Ben Stephens

Personal information
- Born: November 27, 1916
- Died: April 6, 1966 (aged 49) St. Thomas, Virgin Islands
- Nationality: American
- Listed height: 6 ft 0 in (1.83 m)
- Listed weight: 175 lb (79 kg)

Career information
- College: Iowa (1936–1939)
- Playing career: 1936–1939
- Position: Guard / forward

Career history
- 1939–1942: Akron Wingfoots

Career highlights
- 3× All-NBL First Team (1940–1942); NBL Most Valuable Player (1941); NBL Rookie of the Year (1940); NBL scoring champion (1941); NBL All-Time Team;

= Ben Stephens (basketball) =

American basketball player

Benjamin M. Stephens (November 27, 1916 - April 6, 1966) was an American professional basketball player.
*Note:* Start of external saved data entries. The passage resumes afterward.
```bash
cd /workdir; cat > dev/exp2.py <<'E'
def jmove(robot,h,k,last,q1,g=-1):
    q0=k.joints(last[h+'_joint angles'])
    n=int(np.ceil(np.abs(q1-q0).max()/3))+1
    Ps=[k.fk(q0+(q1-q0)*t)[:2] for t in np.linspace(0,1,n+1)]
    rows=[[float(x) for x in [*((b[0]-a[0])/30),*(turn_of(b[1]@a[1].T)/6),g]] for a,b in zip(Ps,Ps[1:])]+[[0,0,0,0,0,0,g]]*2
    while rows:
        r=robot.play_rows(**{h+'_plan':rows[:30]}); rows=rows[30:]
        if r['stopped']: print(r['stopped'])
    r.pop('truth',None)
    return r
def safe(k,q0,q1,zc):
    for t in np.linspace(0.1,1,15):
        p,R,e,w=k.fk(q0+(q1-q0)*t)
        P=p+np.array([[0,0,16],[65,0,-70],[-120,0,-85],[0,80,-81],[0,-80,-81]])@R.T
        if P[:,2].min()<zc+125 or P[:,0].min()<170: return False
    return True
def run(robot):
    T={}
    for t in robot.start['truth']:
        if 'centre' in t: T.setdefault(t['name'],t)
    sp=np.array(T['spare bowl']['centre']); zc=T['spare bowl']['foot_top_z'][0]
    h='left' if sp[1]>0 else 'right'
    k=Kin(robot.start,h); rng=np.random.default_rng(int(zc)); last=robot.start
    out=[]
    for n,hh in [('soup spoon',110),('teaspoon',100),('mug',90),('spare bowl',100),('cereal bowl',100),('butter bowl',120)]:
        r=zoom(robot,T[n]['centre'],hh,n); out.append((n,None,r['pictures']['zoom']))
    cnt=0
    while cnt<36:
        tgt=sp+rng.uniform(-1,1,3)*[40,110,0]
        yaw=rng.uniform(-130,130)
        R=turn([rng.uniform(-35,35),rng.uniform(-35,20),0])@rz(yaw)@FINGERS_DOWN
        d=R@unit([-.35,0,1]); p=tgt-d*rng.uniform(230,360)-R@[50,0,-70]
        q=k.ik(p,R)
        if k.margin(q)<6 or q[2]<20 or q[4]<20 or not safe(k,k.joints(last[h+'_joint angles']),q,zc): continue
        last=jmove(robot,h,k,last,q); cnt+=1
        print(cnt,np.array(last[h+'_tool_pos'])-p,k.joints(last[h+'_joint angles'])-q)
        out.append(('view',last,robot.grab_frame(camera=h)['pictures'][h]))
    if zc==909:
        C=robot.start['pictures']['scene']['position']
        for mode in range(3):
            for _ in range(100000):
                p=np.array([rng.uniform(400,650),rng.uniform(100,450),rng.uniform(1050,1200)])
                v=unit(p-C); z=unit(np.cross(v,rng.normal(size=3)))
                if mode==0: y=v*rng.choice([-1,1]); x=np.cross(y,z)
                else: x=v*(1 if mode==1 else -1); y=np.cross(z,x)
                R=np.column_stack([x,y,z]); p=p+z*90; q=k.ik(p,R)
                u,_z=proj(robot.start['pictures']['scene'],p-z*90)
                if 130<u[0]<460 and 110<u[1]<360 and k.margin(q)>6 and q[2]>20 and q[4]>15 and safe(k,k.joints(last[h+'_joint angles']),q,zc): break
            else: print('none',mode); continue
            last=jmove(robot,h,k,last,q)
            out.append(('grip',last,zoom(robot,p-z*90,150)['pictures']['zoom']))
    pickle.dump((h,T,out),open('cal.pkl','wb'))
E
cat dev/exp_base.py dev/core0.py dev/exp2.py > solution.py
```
A 6'0" guard/forward from the University of Iowa, Stephens played three seasons (1939–1942) in the National Basketball League as a member of the Akron Wingfoots. He led the league in scoring during the 1940–41 season with an 11.0 points per game average. His basketball career was interrupted by World War II, during which he served in the United States Navy. After the war, Stephens worked for Goodyear Tire and Rubber Company before dying of a heart attack while on vacation in the U.S. Virgin Islands in 1966.